Über die weitere Anpassung des Mindestlohns soll in Zukunft eine Kommission entscheiden, in der Arbeitgeber und Gewerkschaften paritätisch vertreten sind. Sie soll sich dabei auch nach der gesamtwirtschaftlichen Entwicklung und der Lohn- und Tarifentwicklung in den vorausgegangenen zwei Jahren richten. Das läuft auf eine beinahe automatische Erhöhung hinaus. In konjunkturell schwachen Zeiten kann die Kommission auch entscheiden, den Mindestlohn konstant zu lassen. Die erste Anpassung ist mit Wirkung für 2018 vorgesehen, danach soll die Kommission jährlich tagen.

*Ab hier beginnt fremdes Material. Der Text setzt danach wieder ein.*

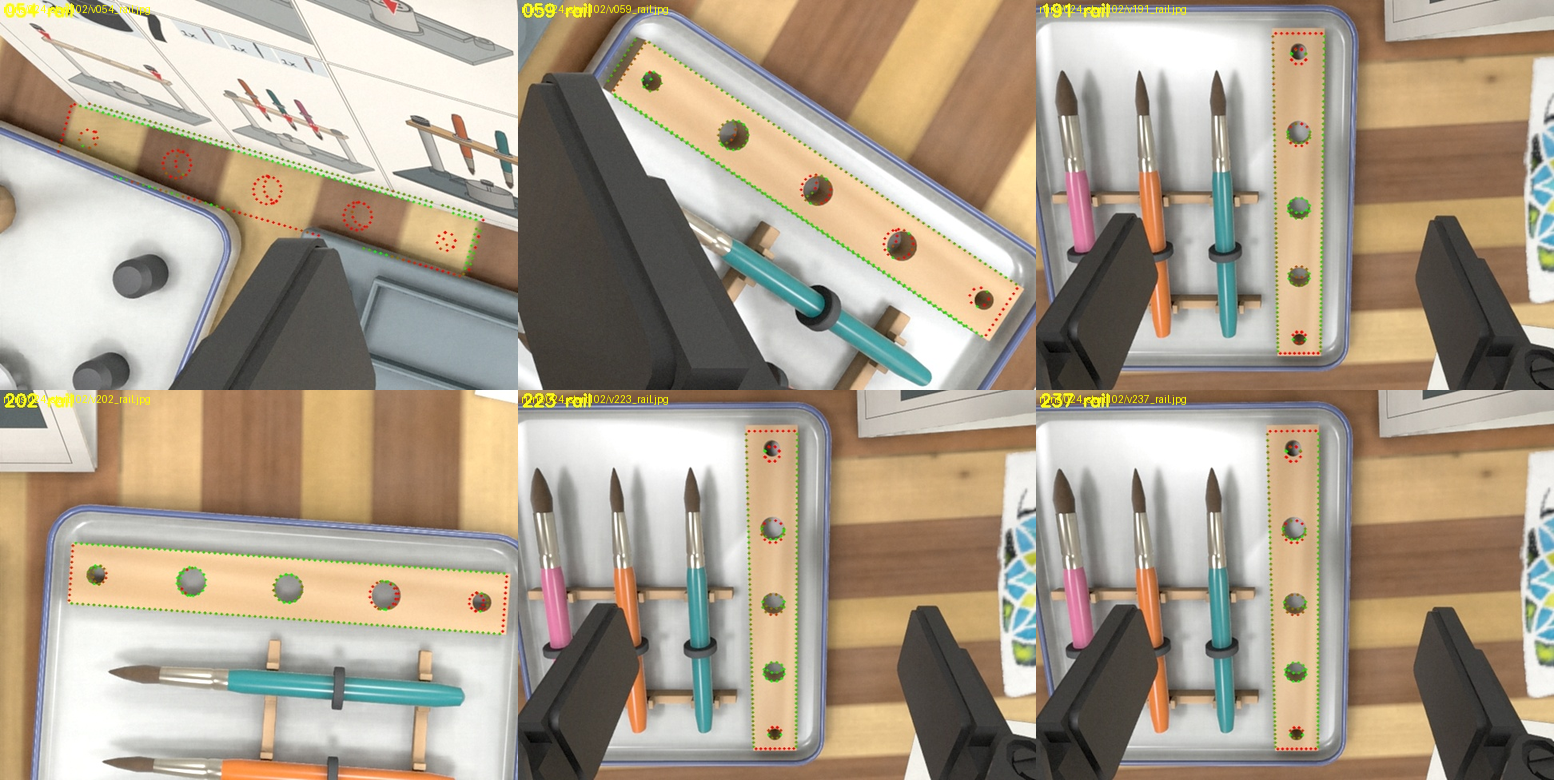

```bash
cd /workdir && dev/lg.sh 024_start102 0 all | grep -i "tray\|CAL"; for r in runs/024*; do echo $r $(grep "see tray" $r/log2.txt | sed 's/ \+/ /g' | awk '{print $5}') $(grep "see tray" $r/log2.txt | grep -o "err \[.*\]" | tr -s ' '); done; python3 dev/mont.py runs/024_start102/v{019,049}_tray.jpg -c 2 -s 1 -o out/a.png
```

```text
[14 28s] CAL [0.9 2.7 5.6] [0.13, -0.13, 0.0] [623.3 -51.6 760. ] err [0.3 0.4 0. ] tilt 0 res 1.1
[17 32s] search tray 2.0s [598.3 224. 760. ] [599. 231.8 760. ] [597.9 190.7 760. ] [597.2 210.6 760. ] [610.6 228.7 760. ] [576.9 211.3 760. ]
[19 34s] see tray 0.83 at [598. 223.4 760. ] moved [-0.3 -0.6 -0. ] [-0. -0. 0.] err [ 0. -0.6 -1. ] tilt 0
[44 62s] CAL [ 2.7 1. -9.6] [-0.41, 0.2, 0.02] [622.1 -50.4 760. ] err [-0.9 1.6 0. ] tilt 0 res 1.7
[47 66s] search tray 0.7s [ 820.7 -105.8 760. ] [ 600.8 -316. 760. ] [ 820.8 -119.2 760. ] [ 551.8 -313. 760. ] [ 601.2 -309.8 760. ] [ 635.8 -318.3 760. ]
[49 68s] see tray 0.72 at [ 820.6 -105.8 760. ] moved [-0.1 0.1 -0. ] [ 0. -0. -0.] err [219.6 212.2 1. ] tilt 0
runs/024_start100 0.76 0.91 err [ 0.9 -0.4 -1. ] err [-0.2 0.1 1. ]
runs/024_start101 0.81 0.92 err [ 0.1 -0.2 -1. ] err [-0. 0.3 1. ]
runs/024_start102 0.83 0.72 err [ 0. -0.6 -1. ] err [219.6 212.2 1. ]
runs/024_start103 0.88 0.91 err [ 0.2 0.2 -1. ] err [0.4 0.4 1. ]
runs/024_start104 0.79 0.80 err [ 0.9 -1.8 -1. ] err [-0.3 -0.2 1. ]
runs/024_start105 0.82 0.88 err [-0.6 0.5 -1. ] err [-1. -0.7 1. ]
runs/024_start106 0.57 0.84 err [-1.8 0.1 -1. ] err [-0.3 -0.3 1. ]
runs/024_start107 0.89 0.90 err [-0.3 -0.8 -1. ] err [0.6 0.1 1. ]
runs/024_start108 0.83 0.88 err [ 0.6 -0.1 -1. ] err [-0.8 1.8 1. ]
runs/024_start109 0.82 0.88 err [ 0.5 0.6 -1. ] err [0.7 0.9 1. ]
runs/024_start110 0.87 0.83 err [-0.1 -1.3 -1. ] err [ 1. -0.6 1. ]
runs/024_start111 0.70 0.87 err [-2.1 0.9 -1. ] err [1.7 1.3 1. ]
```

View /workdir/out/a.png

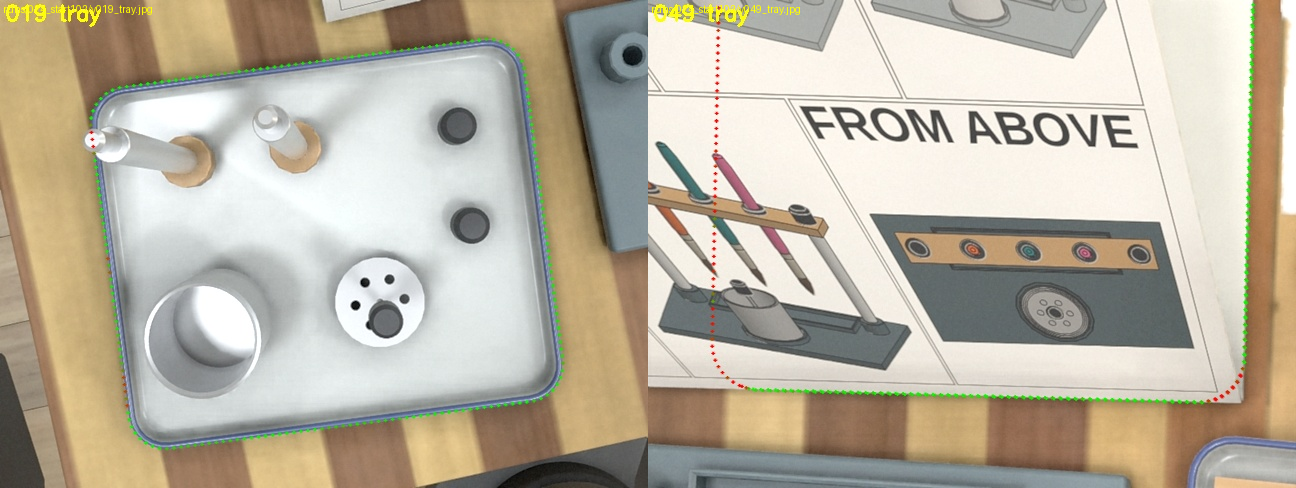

Zur Begründung des Mindestlohns heißt es im Entwurf aus dem Hause Nahles: „Die Tarifvertragsparteien sind aus eigener Kraft nicht mehr durchgehend in der Lage, einer zunehmenden Verbreitung von unangemessen niedrigen Löhnen entgegenzuwirken.“ In Branchen mit niedrigem Organisationsgrad führe dies dazu, dass die Löhne selbst für einen Alleinstehenden bei Vollzeittätigkeit nicht ausreichten, um seine Existenz ohne staatliche Hilfe zu bestreiten.